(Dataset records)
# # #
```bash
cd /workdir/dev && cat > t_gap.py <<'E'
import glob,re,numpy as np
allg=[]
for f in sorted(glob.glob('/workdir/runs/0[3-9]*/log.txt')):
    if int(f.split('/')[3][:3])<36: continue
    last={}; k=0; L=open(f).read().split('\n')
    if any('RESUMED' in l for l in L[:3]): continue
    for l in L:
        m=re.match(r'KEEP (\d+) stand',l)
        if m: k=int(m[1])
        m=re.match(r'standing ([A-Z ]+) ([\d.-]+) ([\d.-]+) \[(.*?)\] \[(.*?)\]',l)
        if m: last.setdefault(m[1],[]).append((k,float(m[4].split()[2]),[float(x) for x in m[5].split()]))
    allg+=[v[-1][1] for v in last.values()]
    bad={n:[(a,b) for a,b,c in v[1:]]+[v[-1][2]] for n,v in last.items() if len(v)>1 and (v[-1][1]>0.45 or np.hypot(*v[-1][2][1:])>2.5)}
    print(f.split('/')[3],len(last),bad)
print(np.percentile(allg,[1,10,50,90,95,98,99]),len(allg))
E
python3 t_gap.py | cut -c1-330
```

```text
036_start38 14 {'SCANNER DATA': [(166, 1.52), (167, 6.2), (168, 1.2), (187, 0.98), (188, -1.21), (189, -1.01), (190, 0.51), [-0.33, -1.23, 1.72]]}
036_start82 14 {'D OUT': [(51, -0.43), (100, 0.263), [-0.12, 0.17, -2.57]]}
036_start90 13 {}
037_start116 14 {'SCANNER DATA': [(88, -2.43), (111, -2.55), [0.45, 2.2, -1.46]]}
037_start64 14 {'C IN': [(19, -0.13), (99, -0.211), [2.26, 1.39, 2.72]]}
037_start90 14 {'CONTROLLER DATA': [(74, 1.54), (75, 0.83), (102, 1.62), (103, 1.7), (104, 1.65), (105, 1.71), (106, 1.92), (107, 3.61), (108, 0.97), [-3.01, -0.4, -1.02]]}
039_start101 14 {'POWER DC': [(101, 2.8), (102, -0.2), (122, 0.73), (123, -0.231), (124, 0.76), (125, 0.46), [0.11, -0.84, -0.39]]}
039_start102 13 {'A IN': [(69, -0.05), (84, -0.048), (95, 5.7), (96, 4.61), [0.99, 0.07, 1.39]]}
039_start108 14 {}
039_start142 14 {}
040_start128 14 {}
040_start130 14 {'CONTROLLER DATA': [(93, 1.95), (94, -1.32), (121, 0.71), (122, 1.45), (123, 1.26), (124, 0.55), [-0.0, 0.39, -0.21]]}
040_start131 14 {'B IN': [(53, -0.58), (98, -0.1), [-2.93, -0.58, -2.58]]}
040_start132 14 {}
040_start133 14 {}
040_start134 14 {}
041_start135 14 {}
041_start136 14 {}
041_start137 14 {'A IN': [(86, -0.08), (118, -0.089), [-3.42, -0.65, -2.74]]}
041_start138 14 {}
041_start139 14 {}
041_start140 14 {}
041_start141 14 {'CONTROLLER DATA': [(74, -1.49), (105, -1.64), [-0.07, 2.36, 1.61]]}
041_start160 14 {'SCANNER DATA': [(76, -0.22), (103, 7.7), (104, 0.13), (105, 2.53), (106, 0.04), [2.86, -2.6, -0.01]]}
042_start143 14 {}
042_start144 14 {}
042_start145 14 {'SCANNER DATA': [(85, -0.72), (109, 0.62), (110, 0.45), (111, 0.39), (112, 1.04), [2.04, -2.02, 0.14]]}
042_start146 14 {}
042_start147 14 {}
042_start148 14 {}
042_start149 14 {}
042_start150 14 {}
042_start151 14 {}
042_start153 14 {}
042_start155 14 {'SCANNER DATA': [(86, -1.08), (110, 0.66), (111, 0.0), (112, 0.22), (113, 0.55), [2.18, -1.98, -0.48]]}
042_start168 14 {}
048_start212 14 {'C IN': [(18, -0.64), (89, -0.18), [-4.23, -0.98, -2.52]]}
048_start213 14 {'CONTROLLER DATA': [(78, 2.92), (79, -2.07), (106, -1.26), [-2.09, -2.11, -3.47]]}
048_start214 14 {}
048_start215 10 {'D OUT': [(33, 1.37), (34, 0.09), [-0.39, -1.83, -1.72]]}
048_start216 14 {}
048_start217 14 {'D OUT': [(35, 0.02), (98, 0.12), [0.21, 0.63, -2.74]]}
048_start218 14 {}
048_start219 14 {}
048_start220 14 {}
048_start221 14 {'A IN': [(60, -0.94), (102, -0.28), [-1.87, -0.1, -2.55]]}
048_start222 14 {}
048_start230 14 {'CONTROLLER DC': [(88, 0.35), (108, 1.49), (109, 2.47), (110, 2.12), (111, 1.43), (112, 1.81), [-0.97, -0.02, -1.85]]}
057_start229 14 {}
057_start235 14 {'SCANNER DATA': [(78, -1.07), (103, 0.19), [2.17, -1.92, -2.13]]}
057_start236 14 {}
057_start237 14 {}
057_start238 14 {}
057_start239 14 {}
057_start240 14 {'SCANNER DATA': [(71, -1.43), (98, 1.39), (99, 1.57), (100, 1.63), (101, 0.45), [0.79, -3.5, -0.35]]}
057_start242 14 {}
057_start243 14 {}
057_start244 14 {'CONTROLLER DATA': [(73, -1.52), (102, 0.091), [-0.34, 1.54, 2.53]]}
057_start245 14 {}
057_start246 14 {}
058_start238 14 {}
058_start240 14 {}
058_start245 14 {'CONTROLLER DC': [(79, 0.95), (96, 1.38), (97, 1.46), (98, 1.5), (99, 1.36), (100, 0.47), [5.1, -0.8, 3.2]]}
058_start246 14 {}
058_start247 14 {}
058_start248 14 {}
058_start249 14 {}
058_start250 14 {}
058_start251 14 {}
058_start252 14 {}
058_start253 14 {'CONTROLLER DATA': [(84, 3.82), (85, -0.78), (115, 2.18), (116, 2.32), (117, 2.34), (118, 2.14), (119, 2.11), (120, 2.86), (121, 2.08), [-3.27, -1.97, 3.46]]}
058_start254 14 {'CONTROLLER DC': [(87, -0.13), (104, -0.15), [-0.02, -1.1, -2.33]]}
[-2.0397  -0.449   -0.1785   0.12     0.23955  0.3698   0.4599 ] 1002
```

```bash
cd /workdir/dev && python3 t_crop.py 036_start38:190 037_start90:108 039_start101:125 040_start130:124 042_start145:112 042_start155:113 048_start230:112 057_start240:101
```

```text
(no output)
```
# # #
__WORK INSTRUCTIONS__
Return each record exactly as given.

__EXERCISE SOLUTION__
```bash
cd /workdir/dev && cat > t_gap.py <<'E'
import glob,re,numpy as np
allg=[]
for f in sorted(glob.glob('/workdir/runs/0[3-9]*/log.txt')):
    if int(f.split('/')[3][:3])<36: continue
    last={}; k=0; L=open(f).read().split('\n')
    if any('RESUMED' in l for l in L[:3]): continue
    for l in L:
        m=re.match(r'KEEP (\d+) stand',l)
        if m: k=int(m[1])
        m=re.match(r'standing ([A-Z ]+) ([\d.-]+) ([\d.-]+) \[(.*?)\] \[(.*?)\]',l)
        if m: last.setdefault(m[1],[]).append((k,float(m[4].split()[2]),[float(x) for x in m[5].split()]))
    allg+=[v[-1][1] for v in last.values()]
    bad={n:[(a,b) for a,b,c in v[1:]]+[v[-1][2]] for n,v in last.items() if len(v)>1 and (v[-1][1]>0.45 or np.hypot(*v[-1][2][1:])>2.5)}
    print(f.split('/')[3],len(last),bad)
print(np.percentile(allg,[1,10,50,90,95,98,99]),len(allg))
E
python3 t_gap.py | cut -c1-330
```

```text
036_start38 14 {'SCANNER DATA': [(166, 1.52), (167, 6.2), (168, 1.2), (187, 0.98), (188, -1.21), (189, -1.01), (190, 0.51), [-0.33, -1.23, 1.72]]}
036_start82 14 {'D OUT': [(51, -0.43), (100, 0.263), [-0.12, 0.17, -2.57]]}
036_start90 13 {}
037_start116 14 {'SCANNER DATA': [(88, -2.43), (111, -2.55), [0.45, 2.2, -1.46]]}
037_start64 14 {'C IN': [(19, -0.13), (99, -0.211), [2.26, 1.39, 2.72]]}
037_start90 14 {'CONTROLLER DATA': [(74, 1.54), (75, 0.83), (102, 1.62), (103, 1.7), (104, 1.65), (105, 1.71), (106, 1.92), (107, 3.61), (108, 0.97), [-3.01, -0.4, -1.02]]}
039_start101 14 {'POWER DC': [(101, 2.8), (102, -0.2), (122, 0.73), (123, -0.231), (124, 0.76), (125, 0.46), [0.11, -0.84, -0.39]]}
039_start102 13 {'A IN': [(69, -0.05), (84, -0.048), (95, 5.7), (96, 4.61), [0.99, 0.07, 1.39]]}
039_start108 14 {}
039_start142 14 {}
040_start128 14 {}
040_start130 14 {'CONTROLLER DATA': [(93, 1.95), (94, -1.32), (121, 0.71), (122, 1.45), (123, 1.26), (124, 0.55), [-0.0, 0.39, -0.21]]}
040_start131 14 {'B IN': [(53, -0.58), (98, -0.1), [-2.93, -0.58, -2.58]]}
040_start132 14 {}
040_start133 14 {}
040_start134 14 {}
041_start135 14 {}
041_start136 14 {}
041_start137 14 {'A IN': [(86, -0.08), (118, -0.089), [-3.42, -0.65, -2.74]]}
041_start138 14 {}
041_start139 14 {}
041_start140 14 {}
041_start141 14 {'CONTROLLER DATA': [(74, -1.49), (105, -1.64), [-0.07, 2.36, 1.61]]}
041_start160 14 {'SCANNER DATA': [(76, -0.22), (103, 7.7), (104, 0.13), (105, 2.53), (106, 0.04), [2.86, -2.6, -0.01]]}
042_start143 14 {}
042_start144 14 {}
042_start145 14 {'SCANNER DATA': [(85, -0.72), (109, 0.62), (110, 0.45), (111, 0.39), (112, 1.04), [2.04, -2.02, 0.14]]}
042_start146 14 {}
042_start147 14 {}
042_start148 14 {}
042_start149 14 {}
042_start150 14 {}
042_start151 14 {}
042_start153 14 {}
042_start155 14 {'SCANNER DATA': [(86, -1.08), (110, 0.66), (111, 0.0), (112, 0.22), (113, 0.55), [2.18, -1.98, -0.48]]}
042_start168 14 {}
048_start212 14 {'C IN': [(18, -0.64), (89, -0.18), [-4.23, -0.98, -2.52]]}
048_start213 14 {'CONTROLLER DATA': [(78, 2.92), (79, -2.07), (106, -1.26), [-2.09, -2.11, -3.47]]}
048_start214 14 {}
048_start215 10 {'D OUT': [(33, 1.37), (34, 0.09), [-0.39, -1.83, -1.72]]}
048_start216 14 {}
048_start217 14 {'D OUT': [(35, 0.02), (98, 0.12), [0.21, 0.63, -2.74]]}
048_start218 14 {}
048_start219 14 {}
048_start220 14 {}
048_start221 14 {'A IN': [(60, -0.94), (102, -0.28), [-1.87, -0.1, -2.55]]}
048_start222 14 {}
048_start230 14 {'CONTROLLER DC': [(88, 0.35), (108, 1.49), (109, 2.47), (110, 2.12), (111, 1.43), (112, 1.81), [-0.97, -0.02, -1.85]]}
057_start229 14 {}
057_start235 14 {'SCANNER DATA': [(78, -1.07), (103, 0.19), [2.17, -1.92, -2.13]]}
057_start236 14 {}
057_start237 14 {}
057_start238 14 {}
057_start239 14 {}
057_start240 14 {'SCANNER DATA': [(71, -1.43), (98, 1.39), (99, 1.57), (100, 1.63), (101, 0.45), [0.79, -3.5, -0.35]]}
057_start242 14 {}
057_start243 14 {}
057_start244 14 {'CONTROLLER DATA': [(73, -1.52), (102, 0.091), [-0.34, 1.54, 2.53]]}
057_start245 14 {}
057_start246 14 {}
058_start238 14 {}
058_start240 14 {}
058_start245 14 {'CONTROLLER DC': [(79, 0.95), (96, 1.38), (97, 1.46), (98, 1.5), (99, 1.36), (100, 0.47), [5.1, -0.8, 3.2]]}
058_start246 14 {}
058_start247 14 {}
058_start248 14 {}
058_start249 14 {}
058_start250 14 {}
058_start251 14 {}
058_start252 14 {}
058_start253 14 {'CONTROLLER DATA': [(84, 3.82), (85, -0.78), (115, 2.18), (116, 2.32), (117, 2.34), (118, 2.14), (119, 2.11), (120, 2.86), (121, 2.08), [-3.27, -1.97, 3.46]]}
058_start254 14 {'CONTROLLER DC': [(87, -0.13), (104, -0.15), [-0.02, -1.1, -2.33]]}
[-2.0397  -0.449   -0.1785   0.12     0.23955  0.3698   0.4599 ] 1002
```

```bash
cd /workdir/dev && python3 t_crop.py 036_start38:190 037_start90:108 039_start101:125 040_start130:124 042_start145:112 042_start155:113 048_start230:112 057_start240:101
```

```text
(no output)
```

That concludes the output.